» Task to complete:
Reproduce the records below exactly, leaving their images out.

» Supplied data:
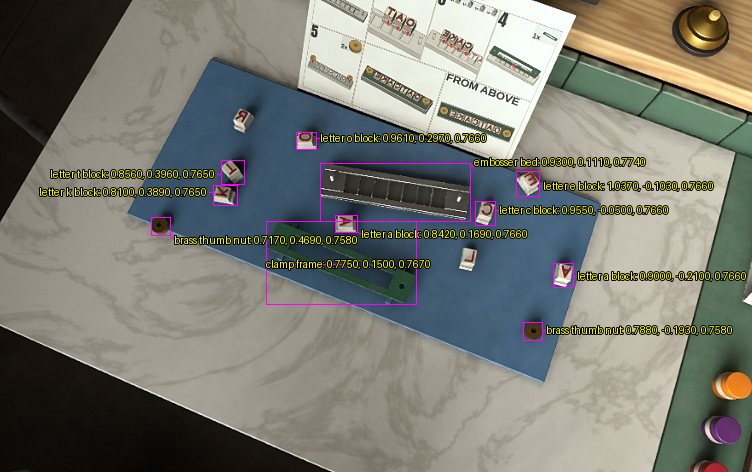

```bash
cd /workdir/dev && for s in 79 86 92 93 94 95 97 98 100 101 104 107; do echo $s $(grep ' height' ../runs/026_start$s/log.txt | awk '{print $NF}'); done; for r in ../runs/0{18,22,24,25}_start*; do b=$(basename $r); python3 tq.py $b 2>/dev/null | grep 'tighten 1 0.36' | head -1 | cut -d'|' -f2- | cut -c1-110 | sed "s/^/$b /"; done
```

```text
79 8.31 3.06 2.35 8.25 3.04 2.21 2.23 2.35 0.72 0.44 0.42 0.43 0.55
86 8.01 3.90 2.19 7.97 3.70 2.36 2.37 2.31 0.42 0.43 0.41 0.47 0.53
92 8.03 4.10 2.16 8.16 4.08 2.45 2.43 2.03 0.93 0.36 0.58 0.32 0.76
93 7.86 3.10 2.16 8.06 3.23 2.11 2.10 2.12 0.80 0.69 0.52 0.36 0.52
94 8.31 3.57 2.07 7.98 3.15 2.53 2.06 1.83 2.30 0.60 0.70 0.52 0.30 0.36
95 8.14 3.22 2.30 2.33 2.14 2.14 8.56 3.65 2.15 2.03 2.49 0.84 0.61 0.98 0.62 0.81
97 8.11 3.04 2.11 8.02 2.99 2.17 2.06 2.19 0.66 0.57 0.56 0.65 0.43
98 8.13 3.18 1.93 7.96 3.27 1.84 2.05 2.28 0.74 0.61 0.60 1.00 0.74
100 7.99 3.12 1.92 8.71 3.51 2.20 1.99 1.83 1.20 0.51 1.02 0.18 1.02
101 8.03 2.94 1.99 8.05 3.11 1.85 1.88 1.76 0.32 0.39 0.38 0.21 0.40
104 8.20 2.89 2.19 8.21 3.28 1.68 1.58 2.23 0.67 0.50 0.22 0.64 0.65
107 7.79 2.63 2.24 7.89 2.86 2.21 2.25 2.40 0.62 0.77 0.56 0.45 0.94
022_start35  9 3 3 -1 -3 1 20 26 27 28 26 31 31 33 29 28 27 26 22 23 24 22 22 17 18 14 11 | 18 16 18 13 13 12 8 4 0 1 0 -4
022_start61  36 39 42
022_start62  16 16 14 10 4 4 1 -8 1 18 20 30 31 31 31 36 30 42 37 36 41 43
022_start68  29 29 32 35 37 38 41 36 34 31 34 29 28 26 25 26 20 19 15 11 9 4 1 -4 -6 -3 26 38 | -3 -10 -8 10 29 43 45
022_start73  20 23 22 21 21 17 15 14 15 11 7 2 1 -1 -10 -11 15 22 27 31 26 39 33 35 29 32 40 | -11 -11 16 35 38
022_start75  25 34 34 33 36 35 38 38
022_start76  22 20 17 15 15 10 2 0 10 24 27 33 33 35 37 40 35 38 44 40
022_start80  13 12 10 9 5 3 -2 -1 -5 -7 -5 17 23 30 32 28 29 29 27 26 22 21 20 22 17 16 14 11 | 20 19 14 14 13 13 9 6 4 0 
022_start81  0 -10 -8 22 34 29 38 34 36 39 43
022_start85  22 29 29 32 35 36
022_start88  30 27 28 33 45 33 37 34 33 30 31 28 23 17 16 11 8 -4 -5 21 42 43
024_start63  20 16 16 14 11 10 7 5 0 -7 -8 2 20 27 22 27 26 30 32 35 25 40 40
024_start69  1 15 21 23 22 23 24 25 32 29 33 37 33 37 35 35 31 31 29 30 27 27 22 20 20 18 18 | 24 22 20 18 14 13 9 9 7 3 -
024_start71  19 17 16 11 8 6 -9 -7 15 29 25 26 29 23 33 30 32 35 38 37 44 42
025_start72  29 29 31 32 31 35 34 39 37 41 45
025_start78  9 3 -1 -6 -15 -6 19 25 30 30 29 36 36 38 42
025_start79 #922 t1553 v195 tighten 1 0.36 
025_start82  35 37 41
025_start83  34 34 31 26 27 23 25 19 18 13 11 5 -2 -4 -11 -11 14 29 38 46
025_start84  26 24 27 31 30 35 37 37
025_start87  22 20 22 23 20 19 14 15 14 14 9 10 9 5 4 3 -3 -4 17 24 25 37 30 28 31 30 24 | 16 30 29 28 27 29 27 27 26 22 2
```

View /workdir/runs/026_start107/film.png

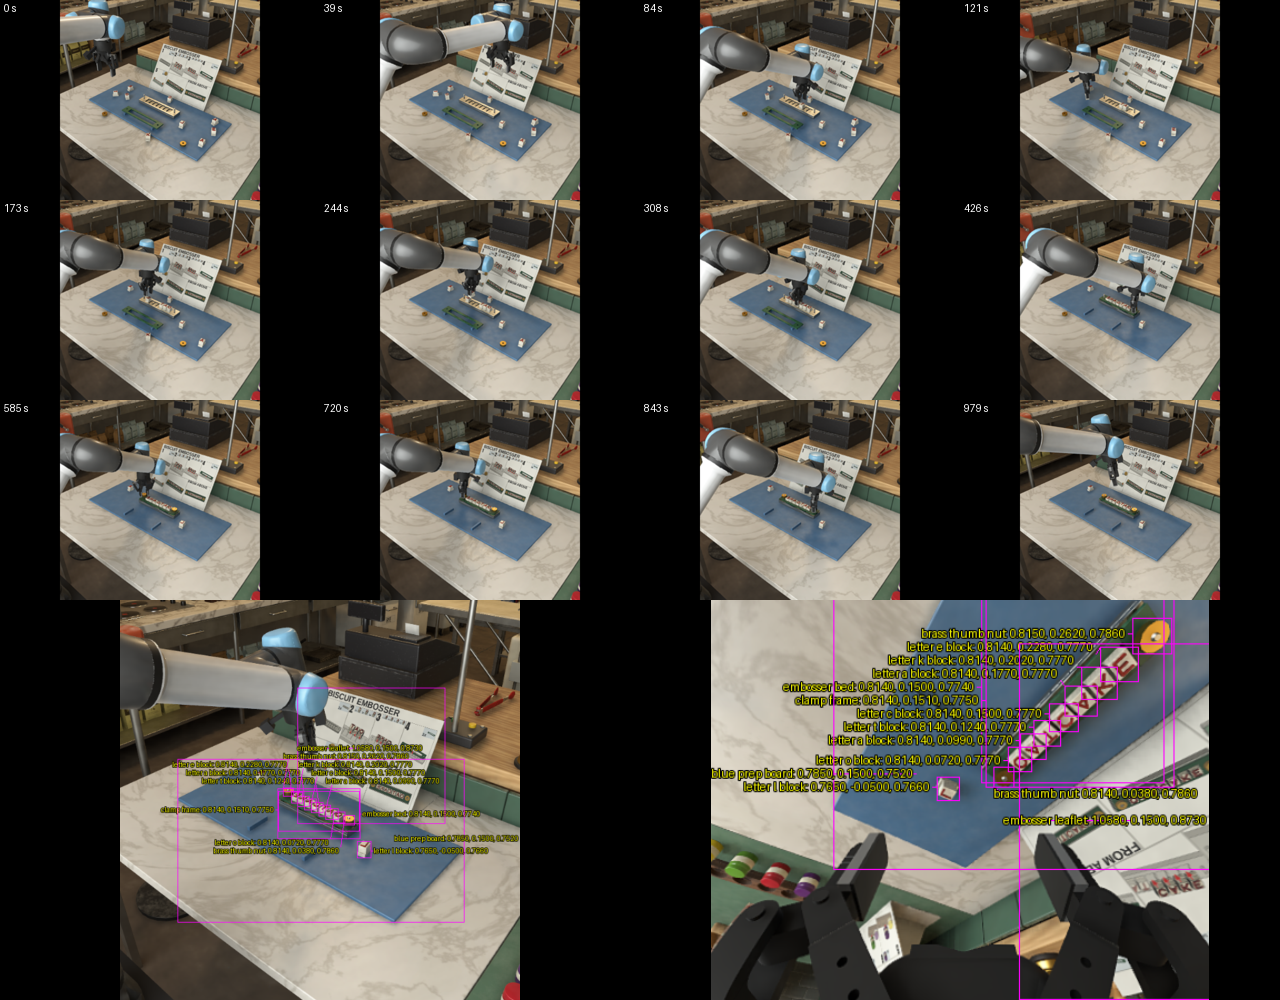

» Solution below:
```bash
cd /workdir/dev && for s in 79 86 92 93 94 95 97 98 100 101 104 107; do echo $s $(grep ' height' ../runs/026_start$s/log.txt | awk '{print $NF}'); done; for r in ../runs/0{18,22,24,25}_start*; do b=$(basename $r); python3 tq.py $b 2>/dev/null | grep 'tighten 1 0.36' | head -1 | cut -d'|' -f2- | cut -c1-110 | sed "s/^/$b /"; done
```

```text
79 8.31 3.06 2.35 8.25 3.04 2.21 2.23 2.35 0.72 0.44 0.42 0.43 0.55
86 8.01 3.90 2.19 7.97 3.70 2.36 2.37 2.31 0.42 0.43 0.41 0.47 0.53
92 8.03 4.10 2.16 8.16 4.08 2.45 2.43 2.03 0.93 0.36 0.58 0.32 0.76
93 7.86 3.10 2.16 8.06 3.23 2.11 2.10 2.12 0.80 0.69 0.52 0.36 0.52
94 8.31 3.57 2.07 7.98 3.15 2.53 2.06 1.83 2.30 0.60 0.70 0.52 0.30 0.36
95 8.14 3.22 2.30 2.33 2.14 2.14 8.56 3.65 2.15 2.03 2.49 0.84 0.61 0.98 0.62 0.81
97 8.11 3.04 2.11 8.02 2.99 2.17 2.06 2.19 0.66 0.57 0.56 0.65 0.43
98 8.13 3.18 1.93 7.96 3.27 1.84 2.05 2.28 0.74 0.61 0.60 1.00 0.74
100 7.99 3.12 1.92 8.71 3.51 2.20 1.99 1.83 1.20 0.51 1.02 0.18 1.02
101 8.03 2.94 1.99 8.05 3.11 1.85 1.88 1.76 0.32 0.39 0.38 0.21 0.40
104 8.20 2.89 2.19 8.21 3.28 1.68 1.58 2.23 0.67 0.50 0.22 0.64 0.65
107 7.79 2.63 2.24 7.89 2.86 2.21 2.25 2.40 0.62 0.77 0.56 0.45 0.94
022_start35  9 3 3 -1 -3 1 20 26 27 28 26 31 31 33 29 28 27 26 22 23 24 22 22 17 18 14 11 | 18 16 18 13 13 12 8 4 0 1 0 -4
022_start61  36 39 42
022_start62  16 16 14 10 4 4 1 -8 1 18 20 30 31 31 31 36 30 42 37 36 41 43
022_start68  29 29 32 35 37 38 41 36 34 31 34 29 28 26 25 26 20 19 15 11 9 4 1 -4 -6 -3 26 38 | -3 -10 -8 10 29 43 45
022_start73  20 23 22 21 21 17 15 14 15 11 7 2 1 -1 -10 -11 15 22 27 31 26 39 33 35 29 32 40 | -11 -11 16 35 38
022_start75  25 34 34 33 36 35 38 38
022_start76  22 20 17 15 15 10 2 0 10 24 27 33 33 35 37 40 35 38 44 40
022_start80  13 12 10 9 5 3 -2 -1 -5 -7 -5 17 23 30 32 28 29 29 27 26 22 21 20 22 17 16 14 11 | 20 19 14 14 13 13 9 6 4 0 
022_start81  0 -10 -8 22 34 29 38 34 36 39 43
022_start85  22 29 29 32 35 36
022_start88  30 27 28 33 45 33 37 34 33 30 31 28 23 17 16 11 8 -4 -5 21 42 43
024_start63  20 16 16 14 11 10 7 5 0 -7 -8 2 20 27 22 27 26 30 32 35 25 40 40
024_start69  1 15 21 23 22 23 24 25 32 29 33 37 33 37 35 35 31 31 29 30 27 27 22 20 20 18 18 | 24 22 20 18 14 13 9 9 7 3 -
024_start71  19 17 16 11 8 6 -9 -7 15 29 25 26 29 23 33 30 32 35 38 37 44 42
025_start72  29 29 31 32 31 35 34 39 37 41 45
025_start78  9 3 -1 -6 -15 -6 19 25 30 30 29 36 36 38 42
025_start79 #922 t1553 v195 tighten 1 0.36 
025_start82  35 37 41
025_start83  34 34 31 26 27 23 25 19 18 13 11 5 -2 -4 -11 -11 14 29 38 46
025_start84  26 24 27 31 30 35 37 37
025_start87  22 20 22 23 20 19 14 15 14 14 9 10 9 5 4 3 -3 -4 17 24 25 37 30 28 31 30 24 | 16 30 29 28 27 29 27 27 26 22 2
```

View /workdir/runs/026_start107/film.png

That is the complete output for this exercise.